El réquiem no conseguía amortecerme. El cátalo-franchute se sabía de pe a pa no menos de veinte de esas obras del delirante pornógrafo, puesto que le había servido durante muchos años de memorioso repositorio; algo así como los tiestos-escucha que yo fabrico con la arcilla caolinosa de Tobatl y las resinas del Árbol-de-la-Palabra. Uno rasga la delgada telita himen-óptera; la aguja de sardónice y crisoberilo despierta, pone de nuevo en movimiento, hace volar en contramovimiento las palabras, los sonidos, el más ligero suspiro, presos en las celdillas y membranas nerviosas de las vasijas-escuchantes-parlantes, puesto que el sonido enmudece mas no desaparece. Está ahí. Uno lo busca y está ahí. Zumba por debajo de sí, pegado a la cinta engomada con cera y resinas salvajes. En el arca tengo guardados más de un centenar de esos cacharros llenos de secretos. Conversaciones olvidadas. Gemidos dulcísimos. Sones marciales. Gemidos exquisitos. La voz mortal de los supliciados, entre las rachas de los latigazos. Confesiones. Oraciones. Insultos. Estampidos. Descargas de ejecuciones.

El cátalo-galo era de la misma especie de estos cazos-parlantes. Venía a mi cámara todas las siestas, en invierno y verano, las dos únicas estaciones del Paraguay. Ya está ahí. Sáquenle los grillos. Los chirridos de las cadenas lo ponían absorto, crispado.
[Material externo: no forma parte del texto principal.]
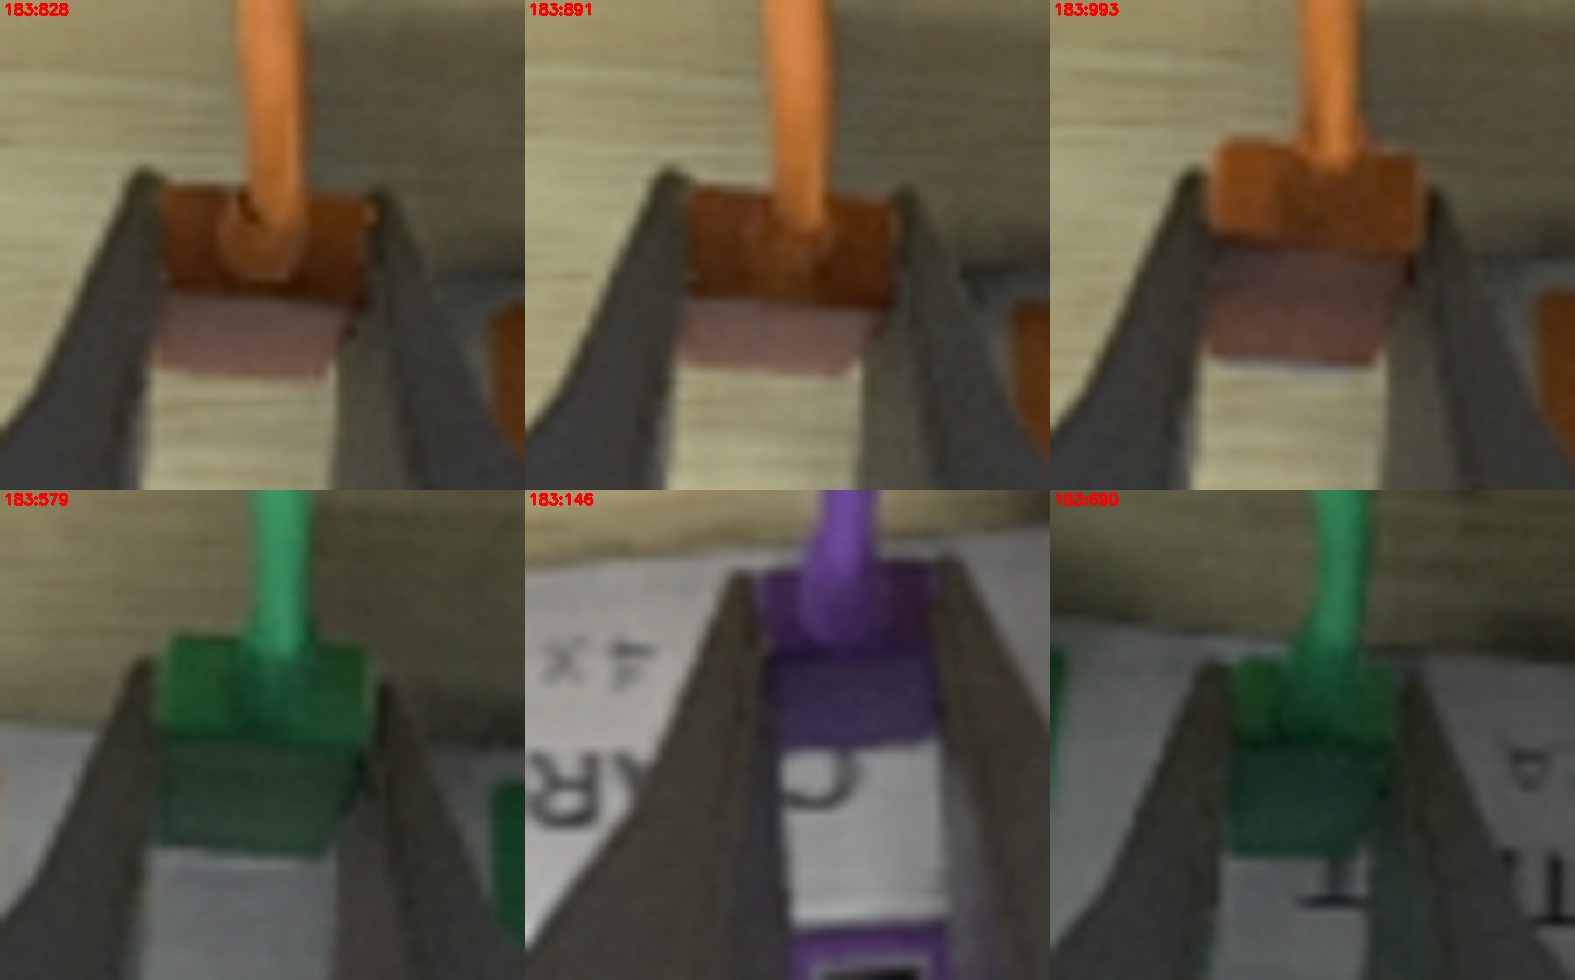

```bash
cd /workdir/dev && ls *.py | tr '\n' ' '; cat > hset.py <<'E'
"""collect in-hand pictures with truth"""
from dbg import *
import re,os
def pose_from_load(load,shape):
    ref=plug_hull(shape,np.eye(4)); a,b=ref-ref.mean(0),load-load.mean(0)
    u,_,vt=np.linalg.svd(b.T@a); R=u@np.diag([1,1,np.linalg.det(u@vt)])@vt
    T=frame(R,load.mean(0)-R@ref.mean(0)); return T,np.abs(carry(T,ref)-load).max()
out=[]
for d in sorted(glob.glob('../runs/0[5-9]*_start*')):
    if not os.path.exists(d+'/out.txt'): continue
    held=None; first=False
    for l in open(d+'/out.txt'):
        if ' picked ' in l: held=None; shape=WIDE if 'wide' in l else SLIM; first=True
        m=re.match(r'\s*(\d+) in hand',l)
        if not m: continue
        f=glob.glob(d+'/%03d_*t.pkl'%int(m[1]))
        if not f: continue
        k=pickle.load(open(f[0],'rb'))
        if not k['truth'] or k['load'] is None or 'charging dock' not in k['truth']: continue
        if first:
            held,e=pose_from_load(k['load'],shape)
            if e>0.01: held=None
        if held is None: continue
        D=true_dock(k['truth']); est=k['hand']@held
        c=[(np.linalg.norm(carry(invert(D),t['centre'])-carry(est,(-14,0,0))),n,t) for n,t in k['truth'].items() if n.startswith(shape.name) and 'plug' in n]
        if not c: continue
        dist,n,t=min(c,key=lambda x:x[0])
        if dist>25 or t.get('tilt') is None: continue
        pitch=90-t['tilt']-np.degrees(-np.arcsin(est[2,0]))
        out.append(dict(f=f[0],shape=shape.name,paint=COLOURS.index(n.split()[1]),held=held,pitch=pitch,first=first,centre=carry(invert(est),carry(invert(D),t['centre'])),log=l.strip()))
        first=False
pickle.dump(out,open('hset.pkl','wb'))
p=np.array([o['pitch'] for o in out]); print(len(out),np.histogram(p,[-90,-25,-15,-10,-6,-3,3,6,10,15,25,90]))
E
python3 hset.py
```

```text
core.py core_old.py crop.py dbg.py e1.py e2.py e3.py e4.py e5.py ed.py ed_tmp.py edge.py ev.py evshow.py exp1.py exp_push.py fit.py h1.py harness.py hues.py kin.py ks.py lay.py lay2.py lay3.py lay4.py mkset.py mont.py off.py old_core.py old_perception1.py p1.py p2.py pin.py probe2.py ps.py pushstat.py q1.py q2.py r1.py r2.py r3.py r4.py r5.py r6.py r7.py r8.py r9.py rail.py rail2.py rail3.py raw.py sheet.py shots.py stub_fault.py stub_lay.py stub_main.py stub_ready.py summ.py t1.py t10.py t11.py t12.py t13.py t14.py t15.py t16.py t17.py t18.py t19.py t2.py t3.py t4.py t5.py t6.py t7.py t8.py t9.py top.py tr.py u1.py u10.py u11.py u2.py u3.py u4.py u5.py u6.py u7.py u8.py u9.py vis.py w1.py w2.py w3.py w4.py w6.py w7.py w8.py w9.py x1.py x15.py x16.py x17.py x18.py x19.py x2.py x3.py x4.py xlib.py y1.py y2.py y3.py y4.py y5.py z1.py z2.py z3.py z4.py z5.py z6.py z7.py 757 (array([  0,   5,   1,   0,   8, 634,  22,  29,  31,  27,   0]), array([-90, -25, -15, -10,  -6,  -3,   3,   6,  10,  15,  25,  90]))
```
No empezaba pronto, tal si le costara desesposar la lengua. ¡Vamos, habla canta, cuenta! A ver si me duermo, si me duermes. Primero sacaba un murmullo; cierto gangoseo muy suave, entrecerrando los ojos verdepizarra. Abría generalmente la sesión con uno de esos delirios lascivos del marqués. Ordalías de machocabrío. El sátiro faunesco embiste contra el sexo del universo. Mas el fragor de sus embestidas, el ruido de su orgasmo, no es mayor que el zumbido de una mosca. La furia inconmensurable de la lujuria gime, clama, insulta, suplica con voz de mosca a las divinidades machorras. Furor de agotamiento. Parece llenar el cielo y cabe en una mano. El tremendo volcán no deja caer una gota de su ardiente lava. Lacio el velamen del sueño, sin brisa que pueda rizarlo. ¡Basta!